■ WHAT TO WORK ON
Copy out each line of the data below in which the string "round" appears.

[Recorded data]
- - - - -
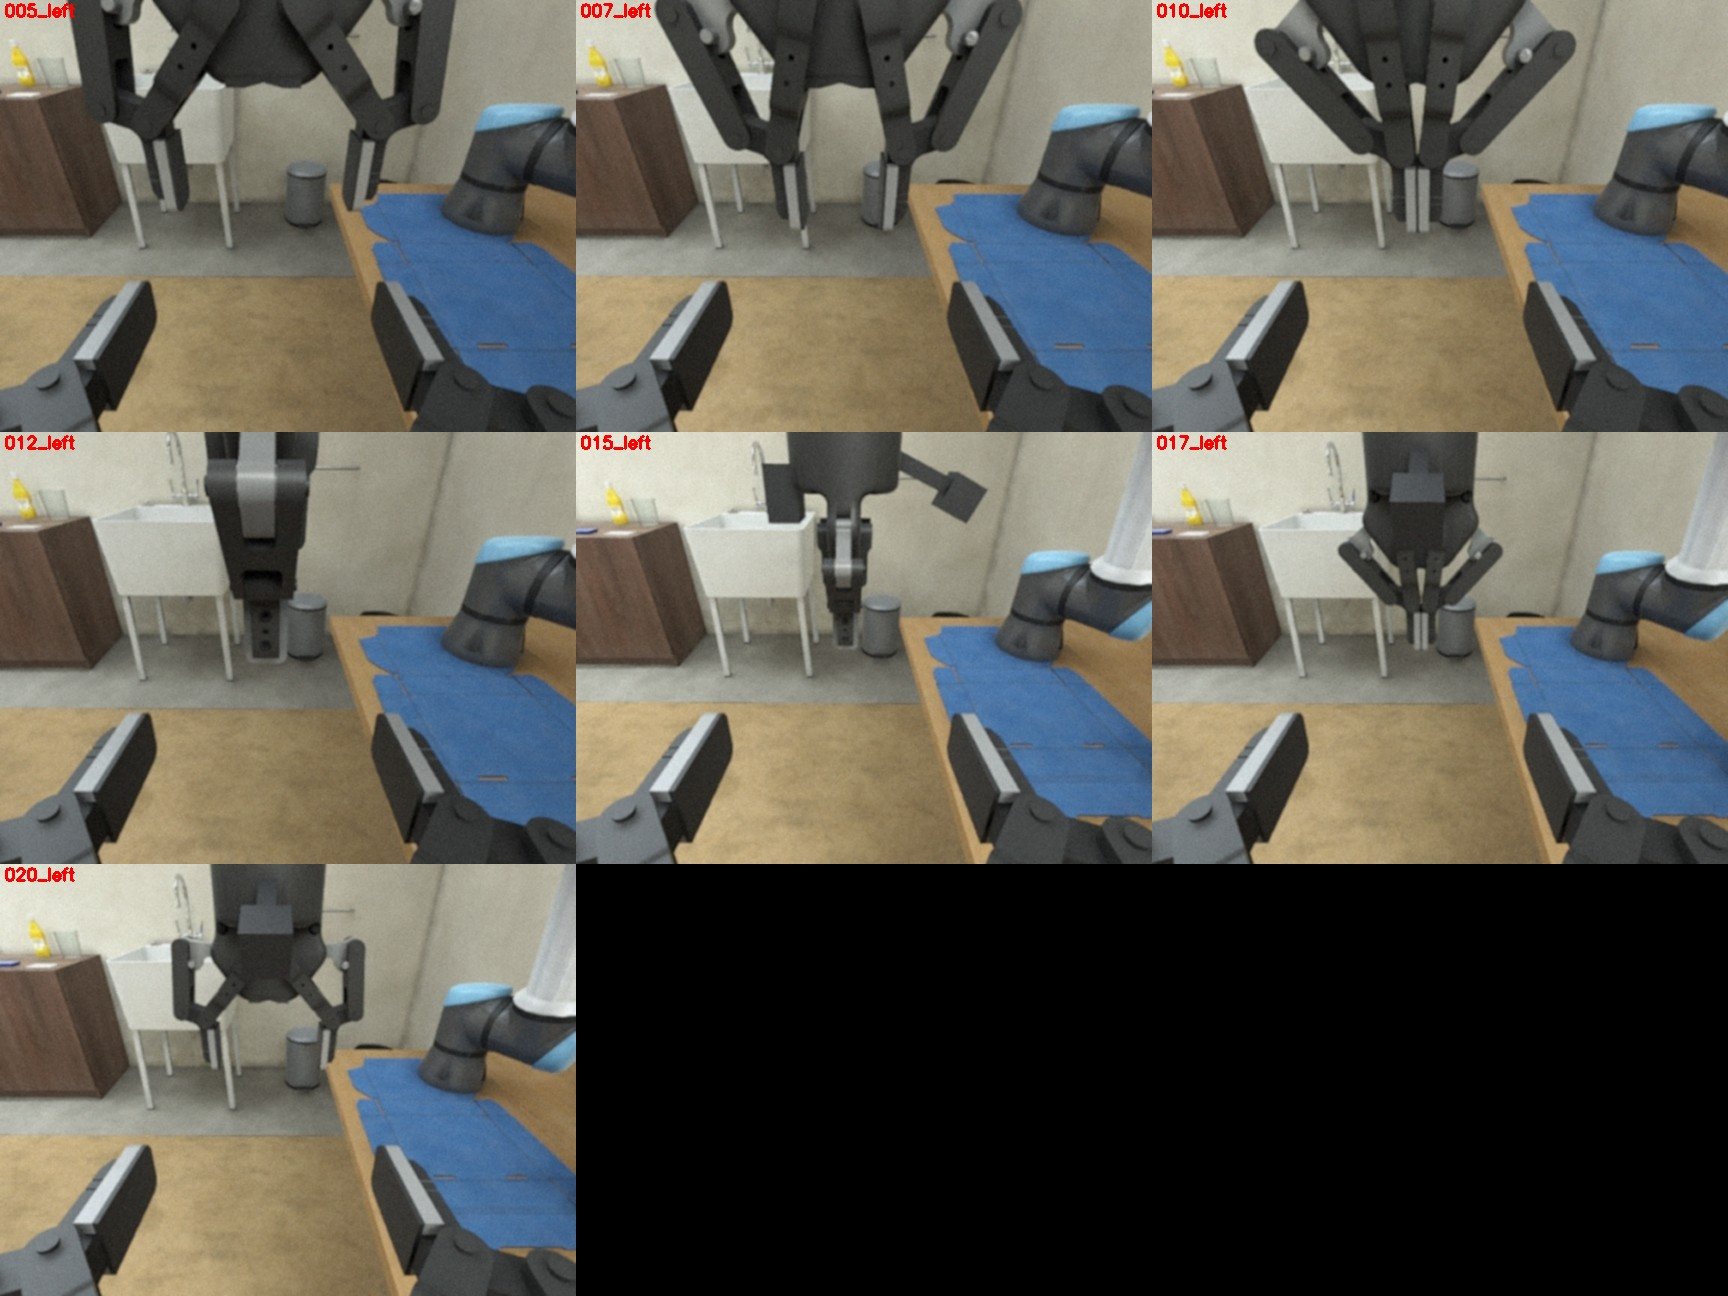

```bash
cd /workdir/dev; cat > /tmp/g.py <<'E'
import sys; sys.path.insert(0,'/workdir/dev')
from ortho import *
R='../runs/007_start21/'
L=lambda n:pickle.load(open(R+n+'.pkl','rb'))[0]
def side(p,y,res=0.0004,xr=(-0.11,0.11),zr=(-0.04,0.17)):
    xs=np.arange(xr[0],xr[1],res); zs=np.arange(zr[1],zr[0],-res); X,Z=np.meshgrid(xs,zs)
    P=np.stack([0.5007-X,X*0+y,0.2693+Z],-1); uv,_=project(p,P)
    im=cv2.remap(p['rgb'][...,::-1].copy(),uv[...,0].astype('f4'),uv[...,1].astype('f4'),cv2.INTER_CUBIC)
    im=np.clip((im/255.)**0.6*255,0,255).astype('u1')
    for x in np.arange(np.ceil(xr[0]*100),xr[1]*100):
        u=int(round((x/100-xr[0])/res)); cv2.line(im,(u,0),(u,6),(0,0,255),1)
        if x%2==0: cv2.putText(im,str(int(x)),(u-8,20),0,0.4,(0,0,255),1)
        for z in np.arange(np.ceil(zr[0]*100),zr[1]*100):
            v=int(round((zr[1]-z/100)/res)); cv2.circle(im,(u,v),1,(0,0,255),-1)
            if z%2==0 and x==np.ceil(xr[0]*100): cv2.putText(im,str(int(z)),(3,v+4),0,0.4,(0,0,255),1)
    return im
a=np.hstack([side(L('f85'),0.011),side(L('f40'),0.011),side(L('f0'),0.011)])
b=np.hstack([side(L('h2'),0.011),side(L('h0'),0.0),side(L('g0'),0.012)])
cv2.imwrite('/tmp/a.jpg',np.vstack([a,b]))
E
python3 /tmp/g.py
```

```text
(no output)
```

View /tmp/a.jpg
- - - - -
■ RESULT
        u=int(round((x/100-xr[0])/res)); cv2.line(im,(u,0),(u,6),(0,0,255),1)
            v=int(round((zr[1]-z/100)/res)); cv2.circle(im,(u,v),1,(0,0,255),-1)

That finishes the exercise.